Medicine at the Mall
Transforming dated shopping centers into satellite campuses can help hospitals save money and expand their reach in the community.
Written by LOLA BUTCHER
HealthLeaders Magazine
January 13, 2009
When Vanderbilt University Medical Center executives first considered locating services in an aging Nashville shopping center, the price of the property is what caught their eye.
"We concluded that we could get medical clinic space and office space at this location at a much less expensive rate than what we were paying to build on our main campus," says C. Wright Pinson, MD, associate vice chancellor for clinical affairs.
As they looked at the partly vacant retail complex—Nashville's first enclosed shopping center—more closely, the cost became only one of its attractive attributes. Construction on 440,000 square feet of leased space began in 2007 and, when it is completed in April, Vanderbilt Health at One Hundred Oaks will boast nearly 20 clinical programs and nearly 750 Vanderbilt employees.
Vanderbilt's vision for a second campus in a shopping center is one that is increasingly shared by medical center leaders around the country. "It's a type of real estate development that we're going to be hearing more about in the future," says Don Hunter, president of Hunter Interests, a national real estate development and consulting firm based in Annapolis, MD.
Hunter points to two trends driving the development of so-called "medical malls." As communities sprawl ever larger, retailers chase their customers into far-flung suburbs, leaving older shopping centers to languish. "Just about every community that's had any kind of growth has these shopping centers that are toward the center of the metropolitan area because they were built years ago, and they're not performing well," Hunter says.
Meanwhile, hospitals want to make their ever-growing outpatient services more convenient for their patients. Aging shopping centers, located in older residential areas not too far from center-city hospitals, are willing to offer attractive terms to hospitals that need large amounts of space and long-term leases.
"There's going to continue to be strong demand for locating medical service facilities near residential areas, where the people are," Hunter says.
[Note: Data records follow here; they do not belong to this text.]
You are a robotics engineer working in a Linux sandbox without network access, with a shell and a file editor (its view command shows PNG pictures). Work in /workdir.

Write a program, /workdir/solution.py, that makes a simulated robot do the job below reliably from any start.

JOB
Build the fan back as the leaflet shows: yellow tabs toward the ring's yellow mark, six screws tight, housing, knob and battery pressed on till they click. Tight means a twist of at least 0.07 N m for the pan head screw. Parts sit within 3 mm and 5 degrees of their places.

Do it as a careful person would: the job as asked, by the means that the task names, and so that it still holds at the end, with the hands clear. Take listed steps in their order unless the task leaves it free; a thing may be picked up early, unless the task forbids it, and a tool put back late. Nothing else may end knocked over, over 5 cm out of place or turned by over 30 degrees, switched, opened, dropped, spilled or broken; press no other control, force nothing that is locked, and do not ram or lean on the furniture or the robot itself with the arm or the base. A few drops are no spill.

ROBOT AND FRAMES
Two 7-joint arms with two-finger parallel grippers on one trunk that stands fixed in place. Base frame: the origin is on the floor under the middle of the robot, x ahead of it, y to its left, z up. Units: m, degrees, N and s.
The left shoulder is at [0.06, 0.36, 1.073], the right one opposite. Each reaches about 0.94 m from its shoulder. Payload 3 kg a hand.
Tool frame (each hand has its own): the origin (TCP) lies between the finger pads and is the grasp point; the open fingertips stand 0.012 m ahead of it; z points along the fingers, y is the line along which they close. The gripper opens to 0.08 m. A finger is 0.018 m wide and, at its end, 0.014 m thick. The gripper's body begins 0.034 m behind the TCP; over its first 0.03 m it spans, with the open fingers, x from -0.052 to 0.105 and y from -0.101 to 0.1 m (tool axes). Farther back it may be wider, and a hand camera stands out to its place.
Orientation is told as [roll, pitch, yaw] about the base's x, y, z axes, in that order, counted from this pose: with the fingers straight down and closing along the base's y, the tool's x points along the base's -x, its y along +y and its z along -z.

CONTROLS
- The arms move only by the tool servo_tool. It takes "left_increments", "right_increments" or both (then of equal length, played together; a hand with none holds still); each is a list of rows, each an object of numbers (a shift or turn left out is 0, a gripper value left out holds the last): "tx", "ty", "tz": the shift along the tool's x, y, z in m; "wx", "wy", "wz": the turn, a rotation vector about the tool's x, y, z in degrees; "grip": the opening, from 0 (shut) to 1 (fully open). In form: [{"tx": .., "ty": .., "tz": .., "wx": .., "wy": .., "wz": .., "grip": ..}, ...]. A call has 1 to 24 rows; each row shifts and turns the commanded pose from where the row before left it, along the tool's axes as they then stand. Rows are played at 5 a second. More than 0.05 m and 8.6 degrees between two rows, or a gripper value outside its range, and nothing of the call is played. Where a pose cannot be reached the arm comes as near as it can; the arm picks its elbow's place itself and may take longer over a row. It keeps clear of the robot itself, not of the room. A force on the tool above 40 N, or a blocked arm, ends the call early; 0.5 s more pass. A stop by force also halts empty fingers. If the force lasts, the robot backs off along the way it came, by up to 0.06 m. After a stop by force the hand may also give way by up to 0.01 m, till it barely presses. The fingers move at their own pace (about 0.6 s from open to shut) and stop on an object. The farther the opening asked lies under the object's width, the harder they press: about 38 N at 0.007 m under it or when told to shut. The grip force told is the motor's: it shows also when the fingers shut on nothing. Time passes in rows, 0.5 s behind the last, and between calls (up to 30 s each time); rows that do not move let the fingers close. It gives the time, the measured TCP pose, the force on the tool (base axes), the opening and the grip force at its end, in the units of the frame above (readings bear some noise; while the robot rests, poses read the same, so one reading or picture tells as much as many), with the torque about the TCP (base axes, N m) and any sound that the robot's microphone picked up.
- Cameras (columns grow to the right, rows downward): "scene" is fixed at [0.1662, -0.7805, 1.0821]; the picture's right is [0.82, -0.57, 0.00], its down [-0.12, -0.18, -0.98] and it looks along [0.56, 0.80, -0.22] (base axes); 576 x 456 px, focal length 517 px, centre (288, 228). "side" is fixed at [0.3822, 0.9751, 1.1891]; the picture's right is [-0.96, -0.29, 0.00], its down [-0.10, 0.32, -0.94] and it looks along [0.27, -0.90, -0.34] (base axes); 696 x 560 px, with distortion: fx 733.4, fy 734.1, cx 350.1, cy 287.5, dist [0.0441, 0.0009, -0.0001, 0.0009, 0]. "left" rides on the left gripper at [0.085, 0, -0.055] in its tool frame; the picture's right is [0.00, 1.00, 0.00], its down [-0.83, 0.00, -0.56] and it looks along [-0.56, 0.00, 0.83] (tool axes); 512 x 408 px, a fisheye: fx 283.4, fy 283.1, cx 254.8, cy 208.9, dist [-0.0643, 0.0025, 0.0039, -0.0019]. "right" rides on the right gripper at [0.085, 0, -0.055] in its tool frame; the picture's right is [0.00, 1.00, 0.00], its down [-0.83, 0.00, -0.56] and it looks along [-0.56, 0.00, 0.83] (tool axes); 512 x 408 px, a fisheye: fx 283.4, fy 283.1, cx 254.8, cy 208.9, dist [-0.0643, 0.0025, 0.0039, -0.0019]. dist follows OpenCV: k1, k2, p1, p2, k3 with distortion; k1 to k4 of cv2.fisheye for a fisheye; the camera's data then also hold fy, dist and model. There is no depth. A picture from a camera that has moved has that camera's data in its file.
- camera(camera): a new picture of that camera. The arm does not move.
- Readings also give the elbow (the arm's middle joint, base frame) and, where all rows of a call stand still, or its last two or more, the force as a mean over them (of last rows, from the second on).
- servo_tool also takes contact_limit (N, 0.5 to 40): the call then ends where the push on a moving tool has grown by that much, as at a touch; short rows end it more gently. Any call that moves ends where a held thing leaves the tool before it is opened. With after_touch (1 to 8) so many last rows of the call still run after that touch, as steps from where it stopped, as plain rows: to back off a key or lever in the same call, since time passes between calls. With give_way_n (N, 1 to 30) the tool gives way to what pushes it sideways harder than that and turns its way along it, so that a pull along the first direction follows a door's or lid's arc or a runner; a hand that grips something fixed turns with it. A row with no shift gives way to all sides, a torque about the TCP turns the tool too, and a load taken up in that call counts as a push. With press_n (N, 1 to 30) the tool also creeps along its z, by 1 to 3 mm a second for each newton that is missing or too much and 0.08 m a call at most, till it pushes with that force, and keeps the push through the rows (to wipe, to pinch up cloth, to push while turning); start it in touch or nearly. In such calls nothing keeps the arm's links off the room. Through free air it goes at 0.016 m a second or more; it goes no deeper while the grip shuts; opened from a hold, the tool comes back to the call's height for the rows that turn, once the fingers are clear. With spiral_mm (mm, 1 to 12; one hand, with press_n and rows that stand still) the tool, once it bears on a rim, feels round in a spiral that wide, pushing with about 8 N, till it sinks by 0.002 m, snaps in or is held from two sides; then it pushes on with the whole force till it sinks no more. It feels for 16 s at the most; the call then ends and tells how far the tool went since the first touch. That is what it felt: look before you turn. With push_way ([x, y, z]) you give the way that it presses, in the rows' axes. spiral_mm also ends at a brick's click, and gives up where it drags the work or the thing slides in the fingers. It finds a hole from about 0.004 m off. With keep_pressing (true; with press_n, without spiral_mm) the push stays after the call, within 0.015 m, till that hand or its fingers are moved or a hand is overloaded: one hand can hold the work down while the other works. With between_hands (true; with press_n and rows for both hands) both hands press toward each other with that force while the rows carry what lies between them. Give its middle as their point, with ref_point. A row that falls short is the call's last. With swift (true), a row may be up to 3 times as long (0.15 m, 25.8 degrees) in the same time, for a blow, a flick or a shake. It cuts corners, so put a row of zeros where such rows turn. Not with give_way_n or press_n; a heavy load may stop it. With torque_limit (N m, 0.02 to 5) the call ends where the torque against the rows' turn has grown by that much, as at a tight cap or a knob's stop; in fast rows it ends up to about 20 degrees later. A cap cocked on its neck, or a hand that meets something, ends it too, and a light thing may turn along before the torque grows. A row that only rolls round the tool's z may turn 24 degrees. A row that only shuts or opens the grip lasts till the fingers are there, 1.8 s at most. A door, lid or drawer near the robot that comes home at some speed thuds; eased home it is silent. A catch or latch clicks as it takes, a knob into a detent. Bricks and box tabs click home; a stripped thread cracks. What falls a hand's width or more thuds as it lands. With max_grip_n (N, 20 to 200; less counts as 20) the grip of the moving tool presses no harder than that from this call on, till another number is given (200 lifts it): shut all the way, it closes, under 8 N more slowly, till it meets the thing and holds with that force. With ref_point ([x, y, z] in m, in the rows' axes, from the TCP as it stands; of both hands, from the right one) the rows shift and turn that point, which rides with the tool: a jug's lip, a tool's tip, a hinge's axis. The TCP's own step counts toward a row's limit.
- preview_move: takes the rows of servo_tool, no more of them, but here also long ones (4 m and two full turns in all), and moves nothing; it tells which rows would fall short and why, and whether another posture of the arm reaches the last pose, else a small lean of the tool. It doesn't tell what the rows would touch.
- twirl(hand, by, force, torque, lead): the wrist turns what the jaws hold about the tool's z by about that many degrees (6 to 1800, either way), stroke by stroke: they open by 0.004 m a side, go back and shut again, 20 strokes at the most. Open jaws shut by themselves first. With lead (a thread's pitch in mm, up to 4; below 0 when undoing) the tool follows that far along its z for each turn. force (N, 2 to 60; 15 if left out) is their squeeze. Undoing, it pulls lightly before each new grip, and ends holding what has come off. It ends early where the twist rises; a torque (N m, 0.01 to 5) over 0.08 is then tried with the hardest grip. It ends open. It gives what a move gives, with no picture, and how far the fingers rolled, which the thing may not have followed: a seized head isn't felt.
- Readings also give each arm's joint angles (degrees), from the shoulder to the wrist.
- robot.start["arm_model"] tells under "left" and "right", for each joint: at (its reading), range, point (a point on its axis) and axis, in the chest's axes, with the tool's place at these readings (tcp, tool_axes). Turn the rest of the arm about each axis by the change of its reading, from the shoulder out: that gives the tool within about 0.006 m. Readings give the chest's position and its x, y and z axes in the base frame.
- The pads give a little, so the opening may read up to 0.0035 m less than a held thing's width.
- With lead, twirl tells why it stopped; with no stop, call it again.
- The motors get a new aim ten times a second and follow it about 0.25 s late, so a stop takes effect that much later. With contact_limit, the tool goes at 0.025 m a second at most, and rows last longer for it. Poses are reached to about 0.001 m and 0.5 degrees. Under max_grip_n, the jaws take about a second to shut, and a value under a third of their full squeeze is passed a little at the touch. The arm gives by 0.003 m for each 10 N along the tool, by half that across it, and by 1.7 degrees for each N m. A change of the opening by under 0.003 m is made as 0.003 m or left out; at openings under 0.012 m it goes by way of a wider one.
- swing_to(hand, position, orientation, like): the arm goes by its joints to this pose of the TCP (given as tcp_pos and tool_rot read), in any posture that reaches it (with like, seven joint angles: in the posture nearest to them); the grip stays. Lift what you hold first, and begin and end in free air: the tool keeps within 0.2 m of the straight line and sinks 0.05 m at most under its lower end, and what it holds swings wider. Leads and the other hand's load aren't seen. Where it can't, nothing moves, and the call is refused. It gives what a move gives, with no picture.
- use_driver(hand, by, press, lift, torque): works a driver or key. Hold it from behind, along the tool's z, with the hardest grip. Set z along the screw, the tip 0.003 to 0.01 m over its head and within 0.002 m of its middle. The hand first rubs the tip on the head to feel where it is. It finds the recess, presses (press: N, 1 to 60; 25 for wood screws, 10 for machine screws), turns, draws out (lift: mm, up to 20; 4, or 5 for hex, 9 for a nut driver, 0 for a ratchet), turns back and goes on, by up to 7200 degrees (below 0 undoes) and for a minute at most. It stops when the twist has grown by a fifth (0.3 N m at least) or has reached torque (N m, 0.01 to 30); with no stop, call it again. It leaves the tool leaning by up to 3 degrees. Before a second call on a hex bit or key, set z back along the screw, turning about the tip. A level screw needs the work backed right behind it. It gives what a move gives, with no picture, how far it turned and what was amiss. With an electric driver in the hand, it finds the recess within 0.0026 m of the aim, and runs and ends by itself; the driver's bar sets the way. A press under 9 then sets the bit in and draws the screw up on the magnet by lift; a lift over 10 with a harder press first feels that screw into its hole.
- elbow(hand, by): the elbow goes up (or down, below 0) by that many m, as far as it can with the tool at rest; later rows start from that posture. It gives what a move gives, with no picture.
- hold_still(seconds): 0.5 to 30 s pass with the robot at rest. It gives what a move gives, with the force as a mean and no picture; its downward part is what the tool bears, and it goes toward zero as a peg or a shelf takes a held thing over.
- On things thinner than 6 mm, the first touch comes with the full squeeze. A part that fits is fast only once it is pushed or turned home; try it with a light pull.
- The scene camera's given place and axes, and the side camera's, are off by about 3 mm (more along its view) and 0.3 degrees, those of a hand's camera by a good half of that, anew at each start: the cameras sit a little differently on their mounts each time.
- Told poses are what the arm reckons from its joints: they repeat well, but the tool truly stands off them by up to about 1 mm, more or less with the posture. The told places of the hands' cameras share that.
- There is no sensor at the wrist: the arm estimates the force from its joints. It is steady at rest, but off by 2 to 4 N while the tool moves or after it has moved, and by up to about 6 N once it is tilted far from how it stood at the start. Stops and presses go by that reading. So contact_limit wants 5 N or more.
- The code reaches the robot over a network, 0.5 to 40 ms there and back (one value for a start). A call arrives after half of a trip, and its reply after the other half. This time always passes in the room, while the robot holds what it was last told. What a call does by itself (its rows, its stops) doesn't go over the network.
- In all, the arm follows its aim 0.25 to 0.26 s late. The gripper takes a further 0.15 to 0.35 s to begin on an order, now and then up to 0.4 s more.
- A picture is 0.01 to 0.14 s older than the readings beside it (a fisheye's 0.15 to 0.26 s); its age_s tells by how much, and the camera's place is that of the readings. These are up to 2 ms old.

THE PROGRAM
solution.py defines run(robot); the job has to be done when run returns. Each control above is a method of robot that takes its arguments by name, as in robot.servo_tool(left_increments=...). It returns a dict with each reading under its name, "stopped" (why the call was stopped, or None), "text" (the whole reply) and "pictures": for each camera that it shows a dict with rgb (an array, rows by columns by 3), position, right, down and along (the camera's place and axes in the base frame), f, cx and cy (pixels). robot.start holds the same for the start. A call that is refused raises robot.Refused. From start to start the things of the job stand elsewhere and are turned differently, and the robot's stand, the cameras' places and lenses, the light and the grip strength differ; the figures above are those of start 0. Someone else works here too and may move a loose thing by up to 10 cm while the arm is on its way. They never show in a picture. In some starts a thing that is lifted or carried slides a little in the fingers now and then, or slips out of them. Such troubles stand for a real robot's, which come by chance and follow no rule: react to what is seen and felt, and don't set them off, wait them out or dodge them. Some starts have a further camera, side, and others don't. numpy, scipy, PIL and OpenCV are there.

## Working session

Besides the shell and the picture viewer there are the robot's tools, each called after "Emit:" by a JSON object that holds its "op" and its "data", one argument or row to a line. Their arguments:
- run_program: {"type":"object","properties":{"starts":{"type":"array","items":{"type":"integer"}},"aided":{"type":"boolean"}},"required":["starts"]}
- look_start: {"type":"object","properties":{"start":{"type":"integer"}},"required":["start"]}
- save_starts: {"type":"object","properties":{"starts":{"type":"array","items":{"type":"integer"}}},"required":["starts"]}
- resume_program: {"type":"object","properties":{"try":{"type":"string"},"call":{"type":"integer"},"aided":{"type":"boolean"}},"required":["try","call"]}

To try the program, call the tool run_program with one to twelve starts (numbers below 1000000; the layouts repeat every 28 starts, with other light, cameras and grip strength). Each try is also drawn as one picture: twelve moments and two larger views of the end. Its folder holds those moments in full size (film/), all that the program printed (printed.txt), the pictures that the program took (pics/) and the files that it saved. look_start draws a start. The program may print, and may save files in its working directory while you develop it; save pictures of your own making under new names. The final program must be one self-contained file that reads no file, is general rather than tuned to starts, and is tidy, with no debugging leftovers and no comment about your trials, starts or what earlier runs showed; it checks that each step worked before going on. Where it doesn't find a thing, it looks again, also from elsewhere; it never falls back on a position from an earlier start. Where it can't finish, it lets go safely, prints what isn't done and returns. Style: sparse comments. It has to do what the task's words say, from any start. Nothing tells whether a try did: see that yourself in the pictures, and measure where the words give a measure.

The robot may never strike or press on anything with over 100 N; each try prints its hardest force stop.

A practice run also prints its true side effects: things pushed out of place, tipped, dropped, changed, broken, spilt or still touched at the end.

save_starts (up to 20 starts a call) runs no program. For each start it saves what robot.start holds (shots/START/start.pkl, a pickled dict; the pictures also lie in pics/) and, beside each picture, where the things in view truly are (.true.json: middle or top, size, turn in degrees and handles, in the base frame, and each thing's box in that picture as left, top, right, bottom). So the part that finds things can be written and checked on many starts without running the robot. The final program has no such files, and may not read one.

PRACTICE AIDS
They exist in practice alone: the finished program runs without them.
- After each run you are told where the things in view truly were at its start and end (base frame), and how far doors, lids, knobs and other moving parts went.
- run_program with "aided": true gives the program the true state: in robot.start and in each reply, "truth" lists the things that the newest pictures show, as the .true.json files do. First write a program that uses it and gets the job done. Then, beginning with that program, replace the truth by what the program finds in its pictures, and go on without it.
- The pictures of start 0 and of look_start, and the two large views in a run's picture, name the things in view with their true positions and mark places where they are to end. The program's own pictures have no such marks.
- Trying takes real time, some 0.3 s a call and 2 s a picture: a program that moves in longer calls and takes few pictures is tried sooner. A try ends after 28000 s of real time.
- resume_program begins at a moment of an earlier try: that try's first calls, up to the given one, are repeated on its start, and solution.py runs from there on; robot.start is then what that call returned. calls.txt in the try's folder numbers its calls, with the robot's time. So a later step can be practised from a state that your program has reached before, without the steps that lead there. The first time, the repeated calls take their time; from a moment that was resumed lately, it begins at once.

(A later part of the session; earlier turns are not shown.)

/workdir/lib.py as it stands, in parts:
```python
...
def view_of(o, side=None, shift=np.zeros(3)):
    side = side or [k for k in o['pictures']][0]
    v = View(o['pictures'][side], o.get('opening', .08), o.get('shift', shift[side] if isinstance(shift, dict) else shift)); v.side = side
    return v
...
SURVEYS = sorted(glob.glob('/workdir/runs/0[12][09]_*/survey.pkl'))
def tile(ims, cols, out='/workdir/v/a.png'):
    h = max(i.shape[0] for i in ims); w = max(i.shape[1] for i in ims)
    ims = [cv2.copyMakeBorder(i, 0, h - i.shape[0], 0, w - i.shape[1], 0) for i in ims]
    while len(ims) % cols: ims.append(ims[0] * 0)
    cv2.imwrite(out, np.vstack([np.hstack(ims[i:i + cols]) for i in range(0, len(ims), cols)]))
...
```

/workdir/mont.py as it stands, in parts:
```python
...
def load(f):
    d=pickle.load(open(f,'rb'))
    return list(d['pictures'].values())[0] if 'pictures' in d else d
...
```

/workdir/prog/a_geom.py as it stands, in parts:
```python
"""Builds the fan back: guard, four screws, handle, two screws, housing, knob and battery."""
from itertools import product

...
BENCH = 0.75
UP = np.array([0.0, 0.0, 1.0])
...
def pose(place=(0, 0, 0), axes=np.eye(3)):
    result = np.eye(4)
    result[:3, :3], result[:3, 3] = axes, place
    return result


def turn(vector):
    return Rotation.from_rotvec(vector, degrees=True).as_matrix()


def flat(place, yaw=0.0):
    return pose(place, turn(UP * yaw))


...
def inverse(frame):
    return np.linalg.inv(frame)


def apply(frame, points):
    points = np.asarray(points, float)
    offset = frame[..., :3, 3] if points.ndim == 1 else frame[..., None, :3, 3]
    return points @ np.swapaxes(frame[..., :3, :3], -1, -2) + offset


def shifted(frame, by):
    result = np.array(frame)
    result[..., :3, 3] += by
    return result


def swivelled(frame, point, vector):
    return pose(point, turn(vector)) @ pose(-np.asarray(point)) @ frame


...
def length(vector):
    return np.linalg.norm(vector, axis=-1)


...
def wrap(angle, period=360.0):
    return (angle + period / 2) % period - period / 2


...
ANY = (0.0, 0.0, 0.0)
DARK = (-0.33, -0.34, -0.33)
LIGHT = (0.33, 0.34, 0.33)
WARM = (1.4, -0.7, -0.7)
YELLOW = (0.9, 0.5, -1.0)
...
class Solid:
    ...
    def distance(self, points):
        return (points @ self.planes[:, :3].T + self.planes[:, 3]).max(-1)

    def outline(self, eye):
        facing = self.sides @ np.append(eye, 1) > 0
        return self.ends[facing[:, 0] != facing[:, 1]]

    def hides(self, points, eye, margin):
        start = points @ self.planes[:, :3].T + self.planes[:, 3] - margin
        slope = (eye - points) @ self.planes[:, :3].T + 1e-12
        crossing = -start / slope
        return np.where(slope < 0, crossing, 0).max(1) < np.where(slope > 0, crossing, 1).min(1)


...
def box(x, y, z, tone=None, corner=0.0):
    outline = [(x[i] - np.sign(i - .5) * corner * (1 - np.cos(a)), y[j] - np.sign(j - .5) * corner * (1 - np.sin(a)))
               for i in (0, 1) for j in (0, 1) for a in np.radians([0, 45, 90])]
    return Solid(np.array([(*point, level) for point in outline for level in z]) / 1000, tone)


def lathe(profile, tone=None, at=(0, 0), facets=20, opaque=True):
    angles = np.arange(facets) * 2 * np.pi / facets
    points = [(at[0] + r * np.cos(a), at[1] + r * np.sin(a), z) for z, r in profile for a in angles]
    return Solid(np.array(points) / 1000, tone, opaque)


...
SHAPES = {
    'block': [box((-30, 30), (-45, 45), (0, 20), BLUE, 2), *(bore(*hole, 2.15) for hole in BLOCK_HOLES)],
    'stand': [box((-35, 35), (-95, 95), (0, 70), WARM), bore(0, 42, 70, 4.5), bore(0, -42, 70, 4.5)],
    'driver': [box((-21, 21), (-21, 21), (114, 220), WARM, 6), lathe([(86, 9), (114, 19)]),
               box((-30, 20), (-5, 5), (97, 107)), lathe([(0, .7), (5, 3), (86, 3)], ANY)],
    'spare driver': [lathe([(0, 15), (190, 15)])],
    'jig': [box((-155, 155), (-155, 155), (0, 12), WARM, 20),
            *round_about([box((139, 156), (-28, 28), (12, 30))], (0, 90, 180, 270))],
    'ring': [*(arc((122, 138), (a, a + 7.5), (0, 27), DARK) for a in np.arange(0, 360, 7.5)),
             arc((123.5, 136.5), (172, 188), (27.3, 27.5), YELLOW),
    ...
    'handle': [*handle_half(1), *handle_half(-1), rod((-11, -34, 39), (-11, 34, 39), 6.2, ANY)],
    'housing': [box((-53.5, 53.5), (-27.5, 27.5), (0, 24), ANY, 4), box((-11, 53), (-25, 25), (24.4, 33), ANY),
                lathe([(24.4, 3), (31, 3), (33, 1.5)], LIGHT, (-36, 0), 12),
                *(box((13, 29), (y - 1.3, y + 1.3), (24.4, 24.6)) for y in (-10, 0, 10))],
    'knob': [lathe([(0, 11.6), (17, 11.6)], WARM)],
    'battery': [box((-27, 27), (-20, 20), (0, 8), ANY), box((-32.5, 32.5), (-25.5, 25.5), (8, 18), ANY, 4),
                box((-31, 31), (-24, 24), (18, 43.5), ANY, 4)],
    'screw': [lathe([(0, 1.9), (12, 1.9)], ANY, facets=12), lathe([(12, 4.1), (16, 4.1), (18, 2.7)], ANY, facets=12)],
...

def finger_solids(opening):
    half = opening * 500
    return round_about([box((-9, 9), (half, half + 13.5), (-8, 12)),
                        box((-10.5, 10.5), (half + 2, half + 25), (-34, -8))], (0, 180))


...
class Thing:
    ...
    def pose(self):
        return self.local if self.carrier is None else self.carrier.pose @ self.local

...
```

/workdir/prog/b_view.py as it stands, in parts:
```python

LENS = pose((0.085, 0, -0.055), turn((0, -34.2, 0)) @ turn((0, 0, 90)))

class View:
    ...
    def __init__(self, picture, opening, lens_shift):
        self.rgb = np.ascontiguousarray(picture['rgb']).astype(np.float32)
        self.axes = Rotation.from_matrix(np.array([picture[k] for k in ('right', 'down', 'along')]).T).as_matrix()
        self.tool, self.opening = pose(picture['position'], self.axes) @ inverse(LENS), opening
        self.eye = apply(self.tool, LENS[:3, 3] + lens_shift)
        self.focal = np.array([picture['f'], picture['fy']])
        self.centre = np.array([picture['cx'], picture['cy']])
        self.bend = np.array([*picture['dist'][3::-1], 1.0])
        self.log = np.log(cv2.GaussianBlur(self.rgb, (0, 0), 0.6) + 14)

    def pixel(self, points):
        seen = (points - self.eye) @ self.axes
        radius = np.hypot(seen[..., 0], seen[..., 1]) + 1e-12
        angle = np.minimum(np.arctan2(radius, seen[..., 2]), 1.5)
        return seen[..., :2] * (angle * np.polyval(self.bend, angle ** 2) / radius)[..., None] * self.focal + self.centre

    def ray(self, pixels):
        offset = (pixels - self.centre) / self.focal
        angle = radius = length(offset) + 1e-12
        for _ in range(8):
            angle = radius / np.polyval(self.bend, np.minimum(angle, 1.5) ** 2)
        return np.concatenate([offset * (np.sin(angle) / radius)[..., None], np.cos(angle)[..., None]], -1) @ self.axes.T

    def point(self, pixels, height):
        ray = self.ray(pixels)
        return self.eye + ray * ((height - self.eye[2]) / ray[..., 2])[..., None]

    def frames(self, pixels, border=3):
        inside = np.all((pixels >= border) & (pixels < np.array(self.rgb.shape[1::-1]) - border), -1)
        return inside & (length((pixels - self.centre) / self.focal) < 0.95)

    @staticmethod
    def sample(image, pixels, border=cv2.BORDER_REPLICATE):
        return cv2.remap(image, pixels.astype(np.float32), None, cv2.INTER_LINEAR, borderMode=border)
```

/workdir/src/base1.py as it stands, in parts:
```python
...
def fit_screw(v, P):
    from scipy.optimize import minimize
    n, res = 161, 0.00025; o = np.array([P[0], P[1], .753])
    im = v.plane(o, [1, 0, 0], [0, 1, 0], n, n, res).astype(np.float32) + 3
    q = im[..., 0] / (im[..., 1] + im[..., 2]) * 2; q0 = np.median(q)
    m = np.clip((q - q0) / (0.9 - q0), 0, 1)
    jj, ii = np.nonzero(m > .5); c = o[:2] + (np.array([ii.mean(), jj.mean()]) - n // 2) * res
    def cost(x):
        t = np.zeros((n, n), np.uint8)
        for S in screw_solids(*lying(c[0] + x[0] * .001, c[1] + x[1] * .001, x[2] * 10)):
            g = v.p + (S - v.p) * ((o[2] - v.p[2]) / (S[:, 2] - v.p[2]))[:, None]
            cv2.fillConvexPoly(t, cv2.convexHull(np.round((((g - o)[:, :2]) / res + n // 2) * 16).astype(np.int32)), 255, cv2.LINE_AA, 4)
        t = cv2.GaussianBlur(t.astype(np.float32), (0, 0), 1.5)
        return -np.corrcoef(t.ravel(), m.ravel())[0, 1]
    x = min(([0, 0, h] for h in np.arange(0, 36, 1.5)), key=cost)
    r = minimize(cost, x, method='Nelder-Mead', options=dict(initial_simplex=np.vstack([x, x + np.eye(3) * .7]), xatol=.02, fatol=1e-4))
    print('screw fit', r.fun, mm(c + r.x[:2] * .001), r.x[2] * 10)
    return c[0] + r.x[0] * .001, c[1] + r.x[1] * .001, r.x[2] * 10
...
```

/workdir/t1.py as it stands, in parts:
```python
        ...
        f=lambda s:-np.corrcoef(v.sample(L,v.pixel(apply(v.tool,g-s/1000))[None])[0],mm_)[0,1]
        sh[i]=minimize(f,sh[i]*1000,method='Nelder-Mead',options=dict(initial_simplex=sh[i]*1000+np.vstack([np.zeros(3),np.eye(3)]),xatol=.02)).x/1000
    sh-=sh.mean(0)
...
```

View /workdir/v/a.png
That, in fact, became a primary reason for Vanderbilt to stake a claim at One Hundred Oaks. As Vanderbilt grows, traffic problems getting to and from the hospital grow with it. The mall, located right off Interstate 65, offers easier access for patients coming from the medical center's wide service area.
And then there is the parking issue.
"It's much more expensive to build parking here on campus compared to just using this space that's already available at the mall," Pinson says.
On top of that, the development of a second campus, regardless of its location, addressed two challenges. For one, growing at nearly 300,000 square feet a year, the main Vanderbilt campus, with 832 licensed beds, is destined to become landlocked, so moving outpatient services to another site adds room for continued growth. For another, developing the second campus shows Vanderbilt's commitment to outreach.
"To the extent that we move out from our home base and take our programs closer to the community and make it easier for them to get access, I think that fits well with our mission," Pinson says.
One of the nation's most successful medical malls was started in the mid-1990s when a Jackson, MS, physician recruited University of Mississippi Medical Center to convert a desolate shopping center into a healthcare hub for the city's urban poor. Today, the Jackson Medical Mall houses more than 30 clinics and other medical services, along with restaurants, educational institutions, and human services organizations.
Since then, at least 50 medical malls have emerged across the country, Hunter says, with more on the way. On behalf of Prince George's County in Maryland, Hunter's firm studied the feasibility of converting four underperforming shopping centers into medical malls to increase access to healthcare services for inner-city residents. Such projects might reduce the burden on the county-owned hospital, which is overtaxed by patients using its emergency department for services that could be providing in an outpatient setting.
Hunter has proposed a public forum to let county residents, healthcare workers and other stakeholders discuss the idea. At Vanderbilt, officials also were concerned about how the public would react to its idea of moving services away from the hospital.
"As it turned out, the community viewed this mall as an underdeveloped area, so we have had remarkably positive response from our community for our investment in this area," Pinson says. "In fact, property values all around this mall have gone up."
That probably reflects the influx of people expected when Vanderbilt becomes the anchor tenant, filling two levels of the mall, a five-story office tower, and a big-box space at the 55-acre shopping center.
Some staff members worried about being removed from the hospital hub, but that dissipated when the new campus' scope became clear. "The warmth of the faculty and staff to this idea has increased to the point where those people who are going now view themselves as fortunate that they are getting to go," he says.